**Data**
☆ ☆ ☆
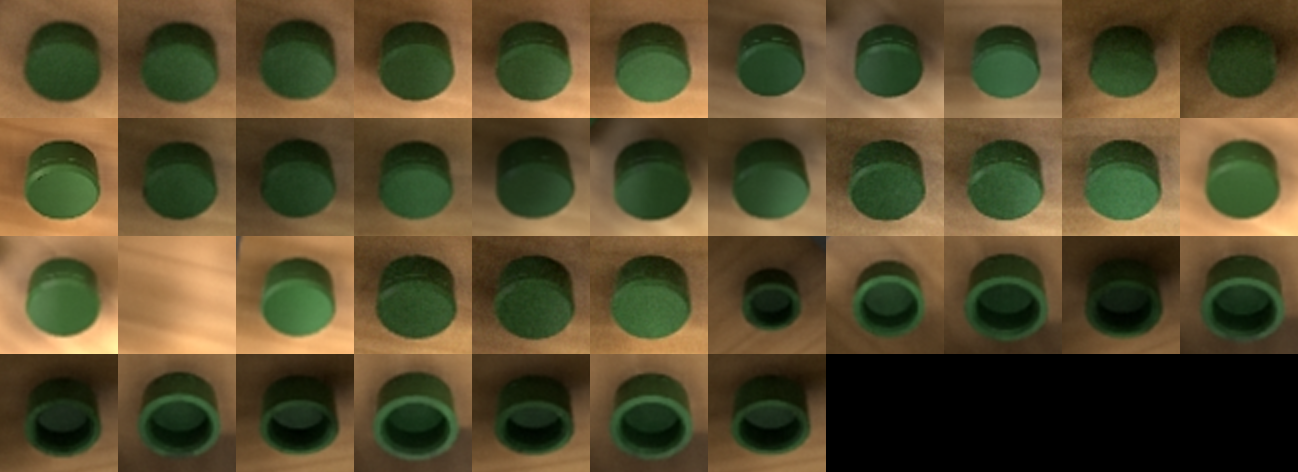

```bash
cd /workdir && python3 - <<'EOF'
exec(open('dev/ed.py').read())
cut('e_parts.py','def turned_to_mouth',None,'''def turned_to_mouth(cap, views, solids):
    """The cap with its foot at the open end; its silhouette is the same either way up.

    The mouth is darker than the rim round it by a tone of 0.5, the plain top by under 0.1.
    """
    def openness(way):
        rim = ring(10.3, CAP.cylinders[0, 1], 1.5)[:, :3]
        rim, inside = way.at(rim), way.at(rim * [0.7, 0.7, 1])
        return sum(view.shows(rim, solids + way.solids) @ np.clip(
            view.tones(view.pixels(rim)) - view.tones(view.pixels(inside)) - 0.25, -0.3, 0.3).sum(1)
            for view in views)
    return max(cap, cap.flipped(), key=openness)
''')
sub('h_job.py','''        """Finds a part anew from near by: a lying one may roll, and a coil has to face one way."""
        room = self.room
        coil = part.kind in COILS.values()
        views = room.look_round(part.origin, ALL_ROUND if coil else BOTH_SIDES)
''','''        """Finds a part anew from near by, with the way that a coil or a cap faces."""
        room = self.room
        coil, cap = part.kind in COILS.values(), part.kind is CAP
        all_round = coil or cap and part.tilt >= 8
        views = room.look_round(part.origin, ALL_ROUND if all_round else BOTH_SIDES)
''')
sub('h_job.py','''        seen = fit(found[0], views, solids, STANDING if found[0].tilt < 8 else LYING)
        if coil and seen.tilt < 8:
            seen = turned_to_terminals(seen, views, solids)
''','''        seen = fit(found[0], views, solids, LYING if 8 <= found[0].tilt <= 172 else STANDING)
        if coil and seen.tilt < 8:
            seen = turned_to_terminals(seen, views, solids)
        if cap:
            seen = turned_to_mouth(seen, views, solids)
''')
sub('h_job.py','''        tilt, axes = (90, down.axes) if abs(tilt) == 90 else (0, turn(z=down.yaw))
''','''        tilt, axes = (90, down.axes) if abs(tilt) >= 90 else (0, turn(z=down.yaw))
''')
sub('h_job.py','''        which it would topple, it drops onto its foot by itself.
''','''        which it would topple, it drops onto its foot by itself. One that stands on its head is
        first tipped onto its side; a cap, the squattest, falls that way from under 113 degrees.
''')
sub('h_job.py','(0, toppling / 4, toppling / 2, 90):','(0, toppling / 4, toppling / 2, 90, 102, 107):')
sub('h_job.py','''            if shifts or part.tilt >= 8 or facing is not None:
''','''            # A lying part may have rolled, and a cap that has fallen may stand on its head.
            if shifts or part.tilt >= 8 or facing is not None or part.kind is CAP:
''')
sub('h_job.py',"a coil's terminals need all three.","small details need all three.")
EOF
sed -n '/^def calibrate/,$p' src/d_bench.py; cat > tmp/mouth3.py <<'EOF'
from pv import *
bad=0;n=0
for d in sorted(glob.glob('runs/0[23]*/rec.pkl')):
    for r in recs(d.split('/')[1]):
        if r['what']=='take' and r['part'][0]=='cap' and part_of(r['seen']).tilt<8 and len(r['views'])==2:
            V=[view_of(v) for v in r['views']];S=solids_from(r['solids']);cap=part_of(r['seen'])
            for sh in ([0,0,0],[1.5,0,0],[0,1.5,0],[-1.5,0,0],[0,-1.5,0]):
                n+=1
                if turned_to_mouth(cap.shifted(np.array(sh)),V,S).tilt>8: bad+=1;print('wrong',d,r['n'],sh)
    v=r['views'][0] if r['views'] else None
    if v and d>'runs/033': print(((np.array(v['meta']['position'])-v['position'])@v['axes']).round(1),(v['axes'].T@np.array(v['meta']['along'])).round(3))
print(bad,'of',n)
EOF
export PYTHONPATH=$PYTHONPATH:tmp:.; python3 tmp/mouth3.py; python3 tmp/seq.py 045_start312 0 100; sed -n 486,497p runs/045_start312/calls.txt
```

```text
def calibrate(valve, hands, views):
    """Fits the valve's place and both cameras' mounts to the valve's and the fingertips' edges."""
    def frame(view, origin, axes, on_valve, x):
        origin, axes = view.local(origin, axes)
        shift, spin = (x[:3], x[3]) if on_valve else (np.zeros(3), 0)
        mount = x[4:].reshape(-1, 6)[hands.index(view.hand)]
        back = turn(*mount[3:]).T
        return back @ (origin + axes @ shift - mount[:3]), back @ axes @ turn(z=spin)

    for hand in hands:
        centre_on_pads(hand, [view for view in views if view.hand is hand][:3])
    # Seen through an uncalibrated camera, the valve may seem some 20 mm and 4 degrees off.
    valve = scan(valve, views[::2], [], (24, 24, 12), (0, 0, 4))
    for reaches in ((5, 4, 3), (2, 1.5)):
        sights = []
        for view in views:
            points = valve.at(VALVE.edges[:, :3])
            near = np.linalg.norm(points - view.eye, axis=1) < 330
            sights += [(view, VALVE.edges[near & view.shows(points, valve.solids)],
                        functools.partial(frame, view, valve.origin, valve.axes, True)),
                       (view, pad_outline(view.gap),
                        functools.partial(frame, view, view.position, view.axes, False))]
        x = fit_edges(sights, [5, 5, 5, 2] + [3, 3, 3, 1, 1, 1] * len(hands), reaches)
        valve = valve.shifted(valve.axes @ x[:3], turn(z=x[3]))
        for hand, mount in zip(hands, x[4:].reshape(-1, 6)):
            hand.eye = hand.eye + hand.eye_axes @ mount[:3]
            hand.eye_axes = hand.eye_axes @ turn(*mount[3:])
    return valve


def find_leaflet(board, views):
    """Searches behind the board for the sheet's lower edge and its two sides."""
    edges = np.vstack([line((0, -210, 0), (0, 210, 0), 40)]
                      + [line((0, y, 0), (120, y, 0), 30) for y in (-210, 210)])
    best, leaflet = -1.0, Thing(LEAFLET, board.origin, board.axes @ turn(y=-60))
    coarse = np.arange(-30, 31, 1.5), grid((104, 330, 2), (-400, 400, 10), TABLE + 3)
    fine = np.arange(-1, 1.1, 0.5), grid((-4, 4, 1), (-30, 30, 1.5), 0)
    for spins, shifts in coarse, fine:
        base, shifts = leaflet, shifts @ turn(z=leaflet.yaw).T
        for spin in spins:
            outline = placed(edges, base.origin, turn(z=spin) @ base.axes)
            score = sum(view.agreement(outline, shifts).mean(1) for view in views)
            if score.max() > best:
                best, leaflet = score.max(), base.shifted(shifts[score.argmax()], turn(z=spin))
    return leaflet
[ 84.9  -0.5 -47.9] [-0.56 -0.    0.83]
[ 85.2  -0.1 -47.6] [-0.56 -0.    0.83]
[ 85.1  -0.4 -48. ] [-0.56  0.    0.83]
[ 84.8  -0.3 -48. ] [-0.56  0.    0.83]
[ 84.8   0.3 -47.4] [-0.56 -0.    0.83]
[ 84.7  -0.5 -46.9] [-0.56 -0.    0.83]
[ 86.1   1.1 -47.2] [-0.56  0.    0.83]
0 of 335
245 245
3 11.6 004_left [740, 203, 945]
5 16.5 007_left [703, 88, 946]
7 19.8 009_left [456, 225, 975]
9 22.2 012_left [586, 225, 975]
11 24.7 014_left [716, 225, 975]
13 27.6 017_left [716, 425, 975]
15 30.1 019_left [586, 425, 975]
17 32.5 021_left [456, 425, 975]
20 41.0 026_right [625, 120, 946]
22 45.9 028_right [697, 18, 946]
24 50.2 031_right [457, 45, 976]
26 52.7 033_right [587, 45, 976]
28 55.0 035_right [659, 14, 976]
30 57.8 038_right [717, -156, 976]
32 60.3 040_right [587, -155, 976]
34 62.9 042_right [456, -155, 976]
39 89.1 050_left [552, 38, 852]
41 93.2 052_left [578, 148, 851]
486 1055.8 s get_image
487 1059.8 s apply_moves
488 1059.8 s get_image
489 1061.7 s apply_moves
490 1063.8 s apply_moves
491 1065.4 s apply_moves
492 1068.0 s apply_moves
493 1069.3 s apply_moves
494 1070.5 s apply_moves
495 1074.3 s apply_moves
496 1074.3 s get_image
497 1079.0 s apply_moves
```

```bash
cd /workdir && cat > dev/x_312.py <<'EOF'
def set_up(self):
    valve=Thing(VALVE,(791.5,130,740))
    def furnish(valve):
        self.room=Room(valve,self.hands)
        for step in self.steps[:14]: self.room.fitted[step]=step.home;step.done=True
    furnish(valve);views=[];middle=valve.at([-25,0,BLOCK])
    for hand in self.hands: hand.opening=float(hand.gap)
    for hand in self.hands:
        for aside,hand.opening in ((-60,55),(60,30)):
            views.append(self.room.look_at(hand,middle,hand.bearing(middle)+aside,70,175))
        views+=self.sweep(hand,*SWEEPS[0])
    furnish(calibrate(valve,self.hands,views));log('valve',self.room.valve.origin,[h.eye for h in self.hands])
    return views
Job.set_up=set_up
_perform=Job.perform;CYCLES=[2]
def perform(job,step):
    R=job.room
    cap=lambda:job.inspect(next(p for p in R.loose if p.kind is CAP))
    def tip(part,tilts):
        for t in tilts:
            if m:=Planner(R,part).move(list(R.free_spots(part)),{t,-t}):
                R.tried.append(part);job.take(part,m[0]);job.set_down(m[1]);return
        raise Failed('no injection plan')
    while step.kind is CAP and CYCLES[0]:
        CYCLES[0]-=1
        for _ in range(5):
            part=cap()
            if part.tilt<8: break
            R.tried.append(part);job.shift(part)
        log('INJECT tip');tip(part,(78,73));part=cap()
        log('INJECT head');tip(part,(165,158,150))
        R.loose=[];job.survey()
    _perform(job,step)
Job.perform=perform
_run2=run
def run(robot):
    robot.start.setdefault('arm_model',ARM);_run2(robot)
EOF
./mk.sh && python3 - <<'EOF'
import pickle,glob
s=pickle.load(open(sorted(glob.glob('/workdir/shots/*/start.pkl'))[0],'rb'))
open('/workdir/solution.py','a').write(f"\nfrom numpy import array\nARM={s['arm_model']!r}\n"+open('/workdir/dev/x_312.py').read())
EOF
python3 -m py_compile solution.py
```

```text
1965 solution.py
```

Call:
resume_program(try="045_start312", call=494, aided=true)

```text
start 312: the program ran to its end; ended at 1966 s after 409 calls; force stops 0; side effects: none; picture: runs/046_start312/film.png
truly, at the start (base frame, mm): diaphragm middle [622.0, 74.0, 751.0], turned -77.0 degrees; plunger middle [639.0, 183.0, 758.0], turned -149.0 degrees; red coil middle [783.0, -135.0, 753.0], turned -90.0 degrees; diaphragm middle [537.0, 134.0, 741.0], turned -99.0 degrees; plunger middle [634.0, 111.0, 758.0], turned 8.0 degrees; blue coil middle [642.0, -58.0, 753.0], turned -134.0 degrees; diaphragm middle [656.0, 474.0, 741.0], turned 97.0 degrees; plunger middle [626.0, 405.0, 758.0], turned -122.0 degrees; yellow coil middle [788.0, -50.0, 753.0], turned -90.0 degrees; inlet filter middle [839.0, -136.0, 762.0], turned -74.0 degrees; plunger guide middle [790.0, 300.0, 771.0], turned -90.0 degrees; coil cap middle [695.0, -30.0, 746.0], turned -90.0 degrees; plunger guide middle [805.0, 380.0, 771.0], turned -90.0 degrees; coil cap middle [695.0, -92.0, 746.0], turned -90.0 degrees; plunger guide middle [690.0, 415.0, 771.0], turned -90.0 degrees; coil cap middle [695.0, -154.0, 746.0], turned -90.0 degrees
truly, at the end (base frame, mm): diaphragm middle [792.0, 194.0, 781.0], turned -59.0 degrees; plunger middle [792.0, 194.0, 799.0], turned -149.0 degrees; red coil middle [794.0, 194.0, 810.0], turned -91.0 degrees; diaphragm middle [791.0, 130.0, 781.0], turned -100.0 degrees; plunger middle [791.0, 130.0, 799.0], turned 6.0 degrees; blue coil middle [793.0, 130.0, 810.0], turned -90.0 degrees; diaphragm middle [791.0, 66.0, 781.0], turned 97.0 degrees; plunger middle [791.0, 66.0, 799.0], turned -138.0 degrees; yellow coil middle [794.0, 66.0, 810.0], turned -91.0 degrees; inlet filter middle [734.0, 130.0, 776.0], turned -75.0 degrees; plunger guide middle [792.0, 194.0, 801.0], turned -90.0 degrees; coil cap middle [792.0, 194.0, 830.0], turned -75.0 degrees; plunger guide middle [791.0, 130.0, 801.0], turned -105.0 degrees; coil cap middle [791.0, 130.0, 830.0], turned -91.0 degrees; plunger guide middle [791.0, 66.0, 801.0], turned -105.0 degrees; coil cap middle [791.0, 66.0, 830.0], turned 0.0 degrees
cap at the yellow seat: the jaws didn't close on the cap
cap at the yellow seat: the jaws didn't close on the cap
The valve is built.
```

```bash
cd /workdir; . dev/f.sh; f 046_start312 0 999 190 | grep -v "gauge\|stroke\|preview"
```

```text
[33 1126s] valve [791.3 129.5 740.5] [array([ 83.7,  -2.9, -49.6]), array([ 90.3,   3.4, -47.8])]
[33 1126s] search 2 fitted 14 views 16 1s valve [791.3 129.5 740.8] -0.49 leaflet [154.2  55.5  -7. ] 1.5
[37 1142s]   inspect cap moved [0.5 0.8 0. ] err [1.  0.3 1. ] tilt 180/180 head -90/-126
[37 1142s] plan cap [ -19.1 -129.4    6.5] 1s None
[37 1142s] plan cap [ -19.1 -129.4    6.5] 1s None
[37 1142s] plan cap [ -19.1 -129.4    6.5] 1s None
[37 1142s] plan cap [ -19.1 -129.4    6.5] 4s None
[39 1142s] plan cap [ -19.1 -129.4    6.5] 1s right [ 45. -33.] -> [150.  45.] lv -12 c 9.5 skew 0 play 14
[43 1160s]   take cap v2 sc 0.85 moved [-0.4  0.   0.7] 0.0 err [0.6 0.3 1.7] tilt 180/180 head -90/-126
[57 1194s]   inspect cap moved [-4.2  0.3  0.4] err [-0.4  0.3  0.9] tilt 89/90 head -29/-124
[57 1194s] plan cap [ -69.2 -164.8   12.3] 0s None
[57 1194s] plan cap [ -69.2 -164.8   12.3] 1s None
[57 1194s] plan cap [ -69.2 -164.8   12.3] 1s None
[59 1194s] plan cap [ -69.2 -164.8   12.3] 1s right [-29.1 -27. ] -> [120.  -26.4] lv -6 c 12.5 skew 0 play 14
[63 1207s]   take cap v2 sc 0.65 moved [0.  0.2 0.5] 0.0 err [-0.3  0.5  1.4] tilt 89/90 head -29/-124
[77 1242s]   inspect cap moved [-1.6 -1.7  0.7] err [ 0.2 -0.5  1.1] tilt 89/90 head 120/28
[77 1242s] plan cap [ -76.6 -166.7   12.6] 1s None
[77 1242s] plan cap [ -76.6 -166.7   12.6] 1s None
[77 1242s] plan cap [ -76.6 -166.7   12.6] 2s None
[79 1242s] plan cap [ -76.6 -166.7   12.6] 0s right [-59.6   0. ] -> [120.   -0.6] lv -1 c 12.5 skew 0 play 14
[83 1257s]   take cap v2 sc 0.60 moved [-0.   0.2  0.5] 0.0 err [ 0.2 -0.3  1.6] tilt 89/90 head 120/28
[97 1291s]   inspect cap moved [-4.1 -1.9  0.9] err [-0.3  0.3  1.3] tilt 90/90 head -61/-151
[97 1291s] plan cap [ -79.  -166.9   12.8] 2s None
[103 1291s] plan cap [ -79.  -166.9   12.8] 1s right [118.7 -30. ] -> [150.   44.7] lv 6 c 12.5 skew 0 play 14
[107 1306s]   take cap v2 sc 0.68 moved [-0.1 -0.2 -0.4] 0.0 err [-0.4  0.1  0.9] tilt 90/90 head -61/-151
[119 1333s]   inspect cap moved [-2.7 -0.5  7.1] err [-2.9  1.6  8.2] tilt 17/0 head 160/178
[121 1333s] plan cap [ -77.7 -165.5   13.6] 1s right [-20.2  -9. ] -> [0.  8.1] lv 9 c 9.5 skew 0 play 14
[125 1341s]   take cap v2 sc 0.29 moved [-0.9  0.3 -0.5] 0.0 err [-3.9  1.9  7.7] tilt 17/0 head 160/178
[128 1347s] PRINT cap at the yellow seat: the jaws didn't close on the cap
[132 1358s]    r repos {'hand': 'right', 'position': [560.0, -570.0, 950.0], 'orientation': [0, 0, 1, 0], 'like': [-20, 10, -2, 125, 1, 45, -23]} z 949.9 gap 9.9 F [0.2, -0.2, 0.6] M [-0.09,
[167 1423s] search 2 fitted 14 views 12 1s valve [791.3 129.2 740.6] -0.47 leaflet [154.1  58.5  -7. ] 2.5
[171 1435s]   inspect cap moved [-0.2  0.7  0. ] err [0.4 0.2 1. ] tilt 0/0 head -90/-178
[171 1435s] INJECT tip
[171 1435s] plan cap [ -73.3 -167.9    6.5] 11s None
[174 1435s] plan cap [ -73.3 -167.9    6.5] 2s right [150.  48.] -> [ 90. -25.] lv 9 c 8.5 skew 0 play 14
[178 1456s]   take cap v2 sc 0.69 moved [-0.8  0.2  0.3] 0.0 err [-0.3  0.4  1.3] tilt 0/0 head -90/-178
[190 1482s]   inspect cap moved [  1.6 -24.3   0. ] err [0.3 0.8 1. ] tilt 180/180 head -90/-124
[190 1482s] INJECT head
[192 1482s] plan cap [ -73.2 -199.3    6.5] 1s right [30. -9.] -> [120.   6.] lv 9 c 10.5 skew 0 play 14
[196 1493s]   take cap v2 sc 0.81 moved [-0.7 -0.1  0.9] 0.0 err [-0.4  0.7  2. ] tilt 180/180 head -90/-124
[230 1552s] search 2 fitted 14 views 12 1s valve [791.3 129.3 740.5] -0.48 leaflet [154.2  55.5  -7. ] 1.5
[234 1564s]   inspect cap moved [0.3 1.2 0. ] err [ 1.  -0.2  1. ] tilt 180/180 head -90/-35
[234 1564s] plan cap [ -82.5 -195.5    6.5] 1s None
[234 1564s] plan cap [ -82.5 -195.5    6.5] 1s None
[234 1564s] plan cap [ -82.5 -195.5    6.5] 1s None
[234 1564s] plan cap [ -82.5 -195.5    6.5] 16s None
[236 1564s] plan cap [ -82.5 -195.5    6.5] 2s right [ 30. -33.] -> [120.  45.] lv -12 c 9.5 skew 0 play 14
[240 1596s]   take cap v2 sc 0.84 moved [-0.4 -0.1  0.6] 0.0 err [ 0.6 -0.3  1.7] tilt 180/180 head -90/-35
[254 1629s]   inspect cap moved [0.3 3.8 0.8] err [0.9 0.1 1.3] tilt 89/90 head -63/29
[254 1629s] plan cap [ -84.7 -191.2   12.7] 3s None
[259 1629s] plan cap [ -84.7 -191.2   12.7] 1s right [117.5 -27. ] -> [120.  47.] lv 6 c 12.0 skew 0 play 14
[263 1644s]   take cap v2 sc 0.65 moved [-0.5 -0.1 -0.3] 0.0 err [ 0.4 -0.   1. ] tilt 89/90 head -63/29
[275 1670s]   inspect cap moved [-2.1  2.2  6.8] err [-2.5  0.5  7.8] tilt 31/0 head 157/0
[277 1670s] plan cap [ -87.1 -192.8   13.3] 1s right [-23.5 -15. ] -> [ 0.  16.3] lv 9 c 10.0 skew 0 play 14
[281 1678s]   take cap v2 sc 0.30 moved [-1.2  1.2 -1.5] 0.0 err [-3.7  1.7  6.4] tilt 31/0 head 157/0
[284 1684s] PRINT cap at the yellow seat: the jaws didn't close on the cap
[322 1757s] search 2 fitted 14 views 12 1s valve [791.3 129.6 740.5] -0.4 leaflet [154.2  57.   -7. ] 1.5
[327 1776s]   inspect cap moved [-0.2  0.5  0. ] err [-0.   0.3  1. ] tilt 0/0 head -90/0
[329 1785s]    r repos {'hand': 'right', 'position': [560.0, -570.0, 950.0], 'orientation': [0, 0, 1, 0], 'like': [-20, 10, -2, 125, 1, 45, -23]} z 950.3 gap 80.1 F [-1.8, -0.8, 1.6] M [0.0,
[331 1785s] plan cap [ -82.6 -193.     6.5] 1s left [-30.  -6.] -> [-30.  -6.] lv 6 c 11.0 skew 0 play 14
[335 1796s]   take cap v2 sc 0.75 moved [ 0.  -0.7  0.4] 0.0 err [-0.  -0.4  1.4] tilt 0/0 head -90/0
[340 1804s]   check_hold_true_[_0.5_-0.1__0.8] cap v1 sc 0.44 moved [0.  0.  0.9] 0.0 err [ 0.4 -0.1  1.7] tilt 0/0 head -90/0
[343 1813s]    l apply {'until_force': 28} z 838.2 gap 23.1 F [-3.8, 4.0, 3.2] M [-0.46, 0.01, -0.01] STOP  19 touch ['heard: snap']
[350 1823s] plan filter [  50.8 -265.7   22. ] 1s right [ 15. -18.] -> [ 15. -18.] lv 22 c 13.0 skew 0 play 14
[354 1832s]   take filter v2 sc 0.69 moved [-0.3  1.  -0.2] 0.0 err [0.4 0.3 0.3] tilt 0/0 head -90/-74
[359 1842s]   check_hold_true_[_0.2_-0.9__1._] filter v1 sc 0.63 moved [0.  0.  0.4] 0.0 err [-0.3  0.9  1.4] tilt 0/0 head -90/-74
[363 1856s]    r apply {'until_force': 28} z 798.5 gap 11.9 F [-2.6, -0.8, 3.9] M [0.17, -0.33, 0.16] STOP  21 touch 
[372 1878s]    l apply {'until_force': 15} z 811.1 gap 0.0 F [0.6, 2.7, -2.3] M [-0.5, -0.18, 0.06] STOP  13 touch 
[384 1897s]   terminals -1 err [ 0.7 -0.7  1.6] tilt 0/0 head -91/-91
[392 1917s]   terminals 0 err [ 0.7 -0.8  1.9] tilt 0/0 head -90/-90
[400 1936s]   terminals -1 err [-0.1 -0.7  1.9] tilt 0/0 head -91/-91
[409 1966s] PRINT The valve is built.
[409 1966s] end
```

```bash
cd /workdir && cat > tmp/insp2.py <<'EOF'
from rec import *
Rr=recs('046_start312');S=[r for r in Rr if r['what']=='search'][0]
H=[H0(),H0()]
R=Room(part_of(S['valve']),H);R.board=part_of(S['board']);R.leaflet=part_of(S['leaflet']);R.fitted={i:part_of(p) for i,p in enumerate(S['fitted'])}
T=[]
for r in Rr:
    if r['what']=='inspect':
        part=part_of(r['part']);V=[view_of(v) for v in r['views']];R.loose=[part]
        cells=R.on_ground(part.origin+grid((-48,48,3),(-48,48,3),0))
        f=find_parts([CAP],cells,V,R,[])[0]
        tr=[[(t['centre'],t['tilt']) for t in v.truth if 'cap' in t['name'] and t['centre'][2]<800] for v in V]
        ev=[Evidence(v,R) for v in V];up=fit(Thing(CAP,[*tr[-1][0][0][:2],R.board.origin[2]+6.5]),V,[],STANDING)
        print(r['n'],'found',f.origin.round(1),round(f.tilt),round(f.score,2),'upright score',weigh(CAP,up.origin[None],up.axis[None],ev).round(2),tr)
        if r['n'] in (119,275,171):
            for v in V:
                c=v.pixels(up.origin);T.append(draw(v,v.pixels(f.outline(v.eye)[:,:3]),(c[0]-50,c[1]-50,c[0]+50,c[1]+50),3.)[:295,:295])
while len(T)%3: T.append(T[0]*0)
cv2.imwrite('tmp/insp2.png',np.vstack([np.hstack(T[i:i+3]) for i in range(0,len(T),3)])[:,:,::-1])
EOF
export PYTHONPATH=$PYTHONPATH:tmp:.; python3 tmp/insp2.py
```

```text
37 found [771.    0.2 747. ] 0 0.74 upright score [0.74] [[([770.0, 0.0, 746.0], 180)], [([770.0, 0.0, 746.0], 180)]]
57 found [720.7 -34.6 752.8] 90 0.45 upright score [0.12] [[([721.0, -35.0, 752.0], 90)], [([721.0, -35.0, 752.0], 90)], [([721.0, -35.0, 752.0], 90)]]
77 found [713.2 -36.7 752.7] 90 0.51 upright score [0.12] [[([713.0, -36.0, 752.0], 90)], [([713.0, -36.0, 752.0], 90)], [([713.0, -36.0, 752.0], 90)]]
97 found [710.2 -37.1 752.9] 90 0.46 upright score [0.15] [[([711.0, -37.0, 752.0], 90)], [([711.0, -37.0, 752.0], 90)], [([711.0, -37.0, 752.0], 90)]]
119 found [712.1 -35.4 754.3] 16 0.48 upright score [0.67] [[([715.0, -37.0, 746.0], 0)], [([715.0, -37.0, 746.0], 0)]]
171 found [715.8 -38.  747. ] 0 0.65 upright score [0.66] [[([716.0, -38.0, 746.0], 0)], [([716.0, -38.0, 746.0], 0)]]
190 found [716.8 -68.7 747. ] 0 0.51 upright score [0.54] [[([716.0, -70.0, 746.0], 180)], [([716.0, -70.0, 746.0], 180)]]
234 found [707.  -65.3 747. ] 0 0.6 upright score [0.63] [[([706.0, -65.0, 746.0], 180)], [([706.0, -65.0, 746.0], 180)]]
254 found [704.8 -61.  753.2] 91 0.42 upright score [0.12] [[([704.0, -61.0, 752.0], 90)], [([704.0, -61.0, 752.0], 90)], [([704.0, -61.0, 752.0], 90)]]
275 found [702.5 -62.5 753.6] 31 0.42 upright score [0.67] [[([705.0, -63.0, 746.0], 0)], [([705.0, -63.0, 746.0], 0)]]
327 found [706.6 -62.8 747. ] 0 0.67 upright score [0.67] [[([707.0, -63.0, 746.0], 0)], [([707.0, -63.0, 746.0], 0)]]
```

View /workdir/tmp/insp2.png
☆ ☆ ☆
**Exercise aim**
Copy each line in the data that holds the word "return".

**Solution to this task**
        return sum(view.shows(rim, solids + way.solids) @ np.clip(
    return max(cap, cap.flipped(), key=openness)
        return back @ (origin + axes @ shift - mount[:3]), back @ axes @ turn(z=spin)
    return valve
    return leaflet
    return views
                R.tried.append(part);job.take(part,m[0]);job.set_down(m[1]);return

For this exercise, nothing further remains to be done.